CRM(顧客関係管理)ソフトウェアを活用することも、セグメンテーションのプロセスを合理化するのに役立ちます。
自動化の活用
リードスコアリングの自動化、セグメンテーションの自動化、キャンペーン(電子メールなど)の自動化などは、業務リソースの観点から効率的です。リードが多ければ多いほど、手動での対応は厳しくなってきます。
Web関連の小規模企業者やフリーランスは、Web関連の技術を得意としているでしょうから、マーケティングやセールスの自動化は、マーケティング戦略を確立してしまえば、難しくないはずです。
シンプルに管理できるシステムを構築してしまえば、販売パイプラインの管理は、極めて快適なものになります。
結果を測定する
マーケティングに関するKPIなど、データを追跡することで、何がうまくいって何がうまくいかなかったかを知ることができます。リード生成や育成の取り組みを反復し、データを確認することで、改善点が見えてきます。
例えば、WebサイトのフォームをAとBとの2バージョン作成し、A/Bテストを行うと、どちらが効果的にコンバージョンされるかを把握できます。これは電子メールマーケティングなどのマーケティングキャンペーンについても同様です。
データを見れば売上予測が立ちますから、事業を進めていく上で、結果の測定は肝要です。
プロセス全体を通して、顧客価値を念頭に置く
セールスファネルを通してリードを適切に育成するには、万能のアプローチはありません。B2BとB2Cとは異なりますし、インサイドセールス戦略とアウトサイドセールス戦略とも異なります。
ビジネスモデルによっては、潜在顧客が1日でリード、プロスペクト、オポチュニティ、顧客へと変化することもあります。
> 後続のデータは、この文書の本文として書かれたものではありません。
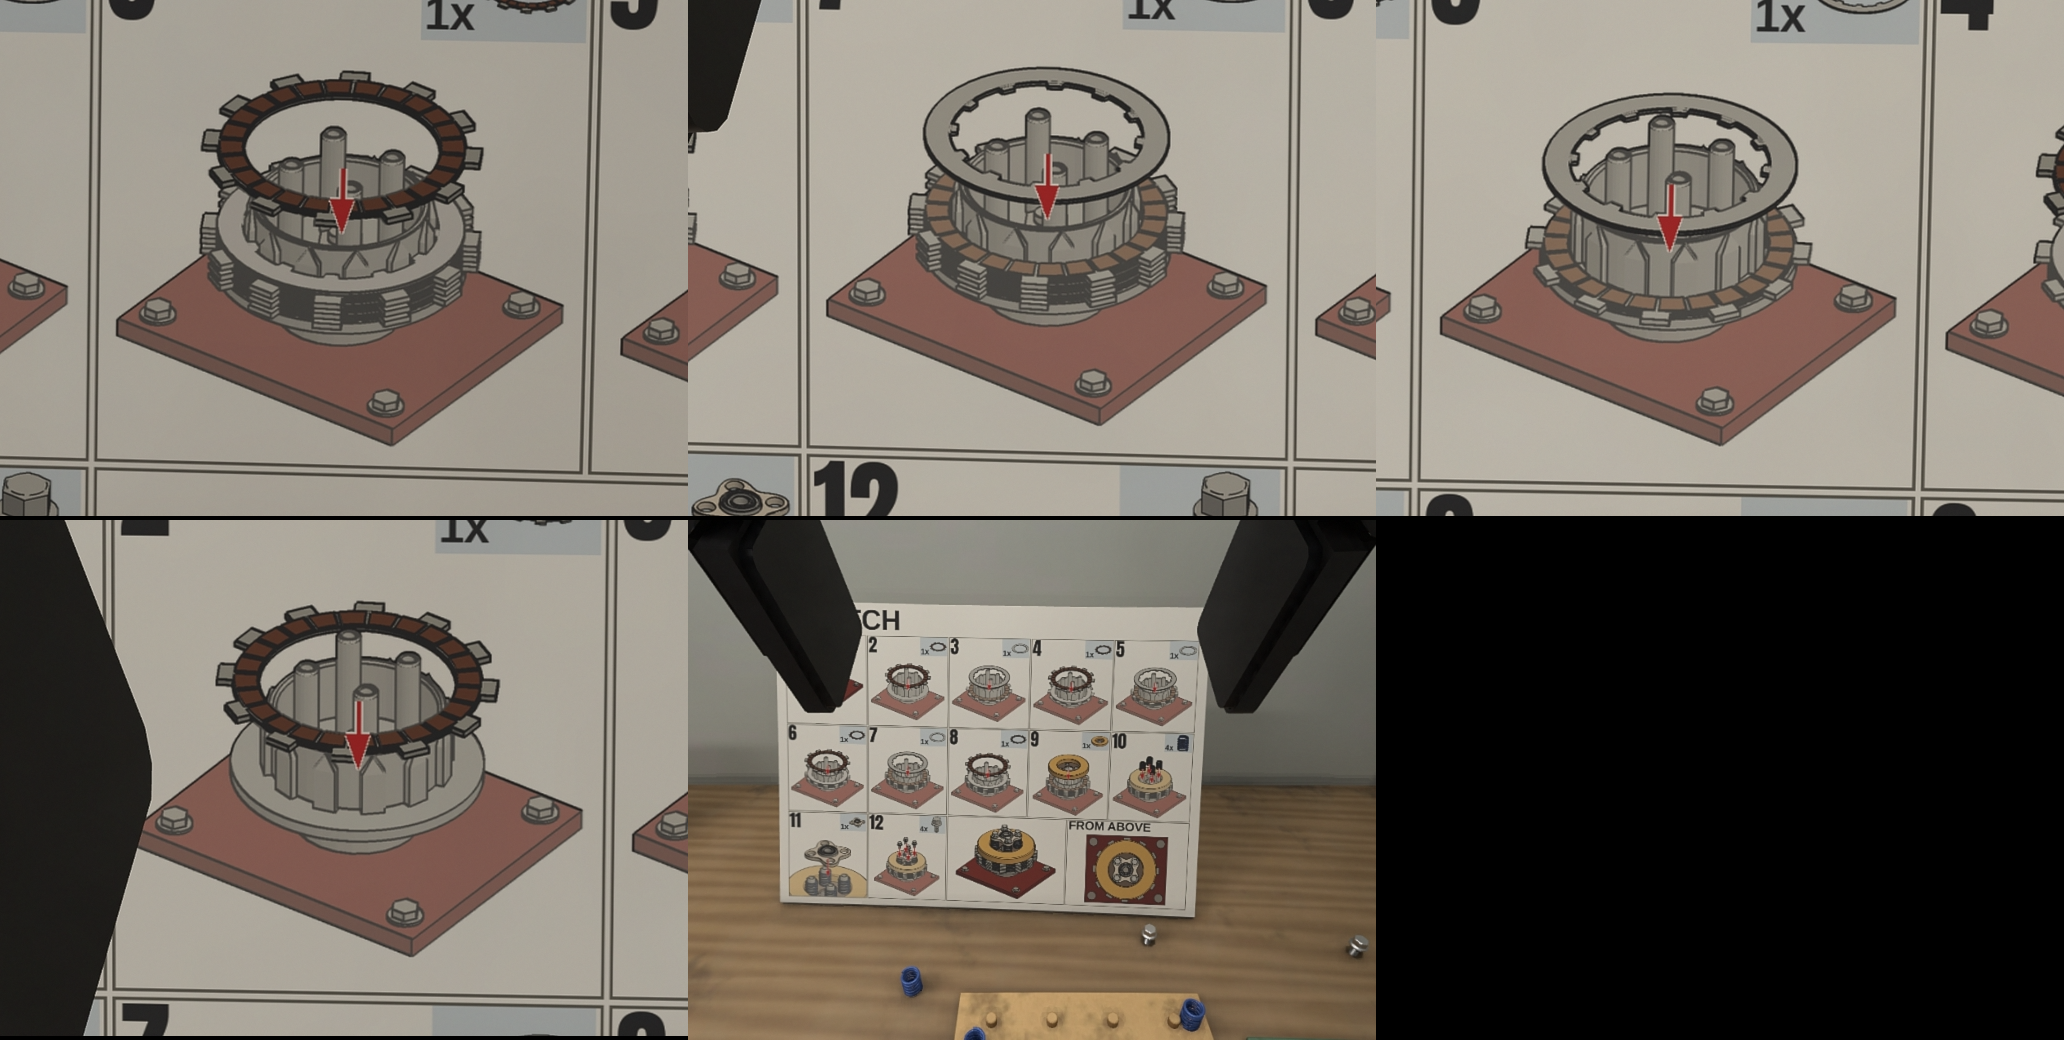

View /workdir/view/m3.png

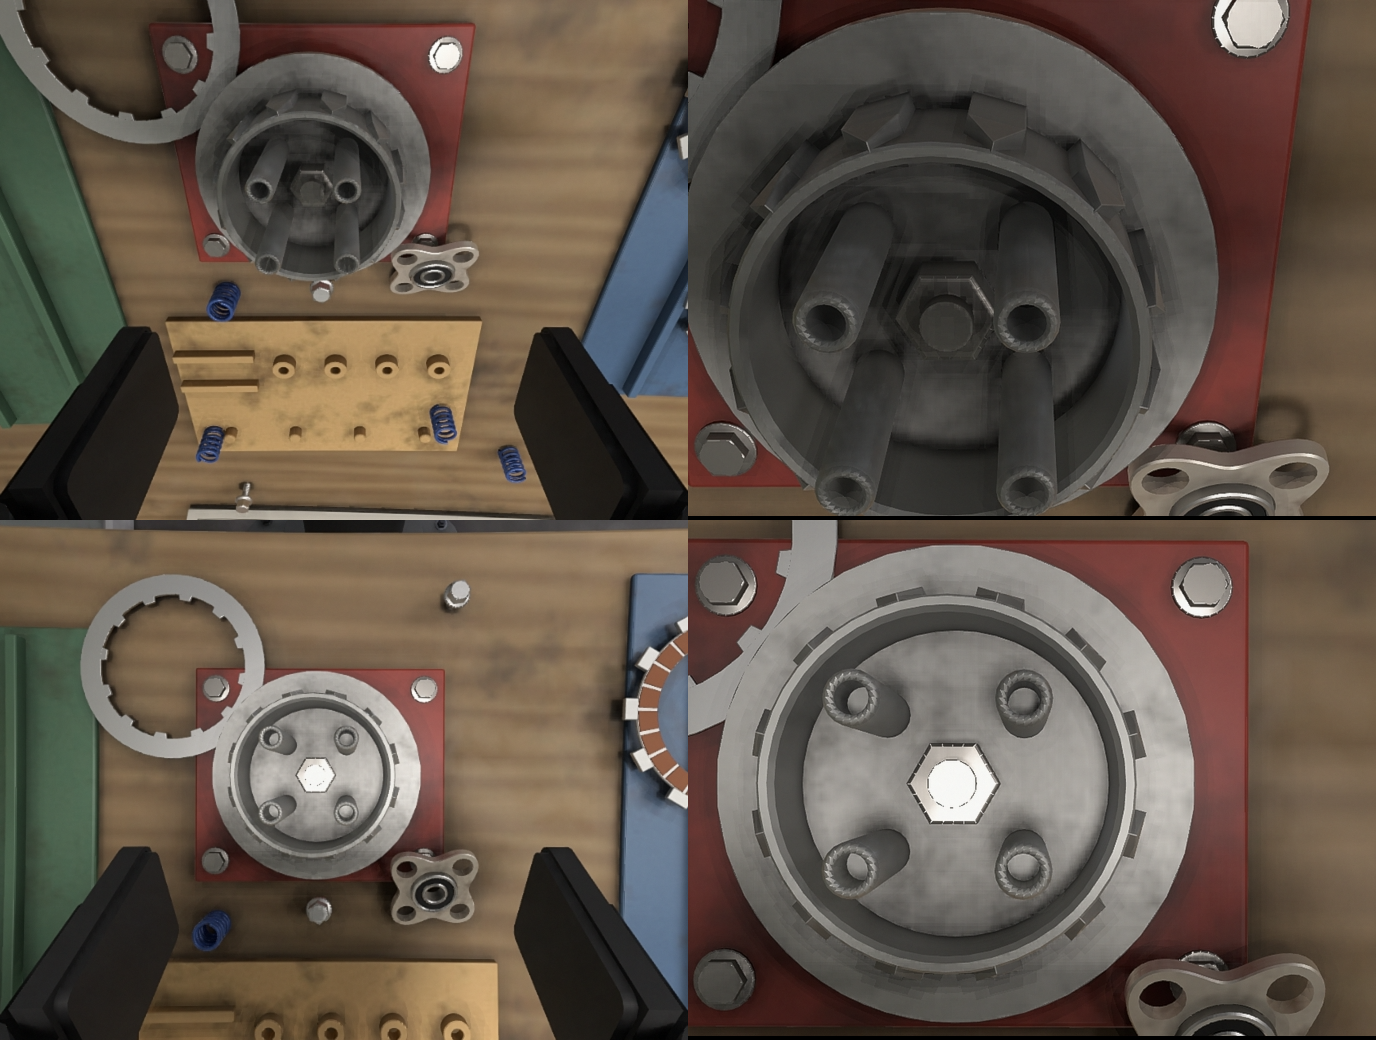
逆に、B2Bに顕著ですが、数ヶ月もプロスペクトやオポチュニティに留まる場合もあります。
いずれにしろ、プロセス全体で、製品やサービスが顧客にとってどのような価値をもたらすかを念頭に置くことが重要です。
ターゲット顧客がどのような問題を抱えていて、その問題でどのような苦痛を感じていて、どのような解消策を提供すればよいかを常に考え、それに基づいて戦略を立てます。
そうすることで、セールスファネルを最適化し、より多くのリードを獲得し、顧客へと導いていくことができます。